Le gros René, il faut que je vous en parle. Il est arrivé sur le coup des trois heures, l'œil mi-clos, la mine chafouine, le képi sous le bras. Il m'a fait penser à un chien en chasse. Je voyais son nez se retrousser. Il reniflait le passage récent du truand. Un peu plus il pissait sur la porte du garage. En levant la patte. "Ça marche, ton petit commerce ?" Il parlait de mon "bed and breakfast". "Tu fais des jaloux dans la région." Le va-et-vient des 4X4 n'était pas passé inaperçu. "Tu ouvre un Bordeaux ?" On rentre. Je sors une bouteille. Le gros prend son temps. Il déguste le nectar en faisant tourner son verre. "C'est du bon !" Ce salaud va me coûter une fortune. Le père, à son âge, ne renouvellera pas son stock, ni le mien par conséquent. Je tiens à avoir de quoi émerveiller mon palais jusqu'à mon départ en maison de retraite. "Ils payent par chèques ?" Je regarde le gros René. Il aurait changé de casquette ? Il serait au service du fisc maintenant ? "Ça ne me regarde pas, question déclarations. Tu fais comme tu l'entends. C'est pas moi qui dirais quoi que ce soit. Non, c'est pour savoir si tu connais leurs identités ?" Au fait, c'est vrai ça. Je ne connais même pas leurs prénoms. Ça change quoi ? "Ben, c'est qu'il y en a au moins un qui est venu avec une fausse plaque minéralogique." Pas étonnant, ce sont des gangsters, que je me dis en moi-même. "Je suis pas du genre fouille merde…" Il veut le faire croire à qui ?
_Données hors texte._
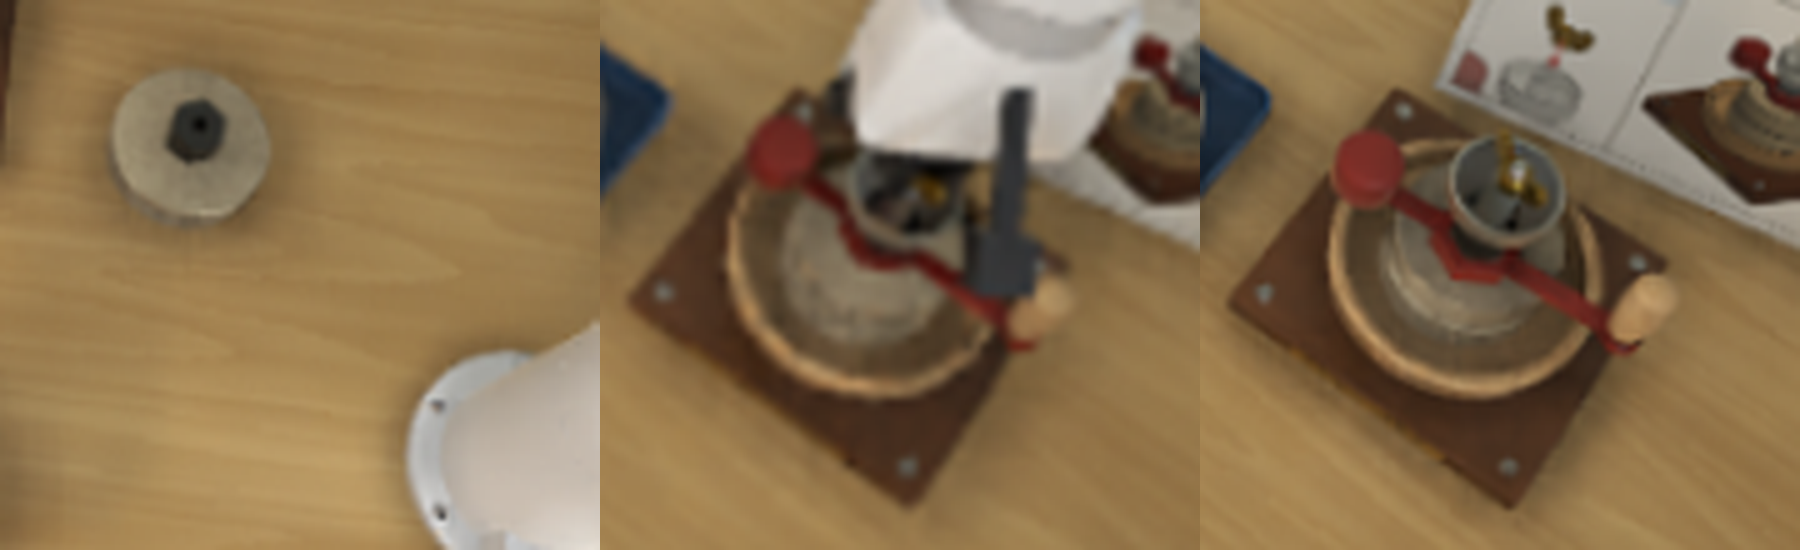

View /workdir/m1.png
"Mais toutes ces allées et venues, comme ça, d'un coup, juste après que tu ais posé ton panneau, ça intrigue les collègues. Je leur ai dis que je voyais ça. Ben…J'ai vu." – "Ah !" – "La plaque ne correspond pas au véhicule." – "C'est à dire ?" – "Que c'est des types pas clairs." Il me dresse un catalogue des diverses possibilités de magouilles, fausses plaques sur les vrais, voitures volées, et j'en passe. J'ai pas tout imprimé. C'est pas mon truc. J'ai pas l'intention de me lancer dans la truanderie. Je passe la Rolls en Belgique et basta ! Sauf que le gros René a une idée derrière le képi. Je saisis pas laquelle, mais je donnerai le petit doigt d'Odile à couper que je suis dans le vrai.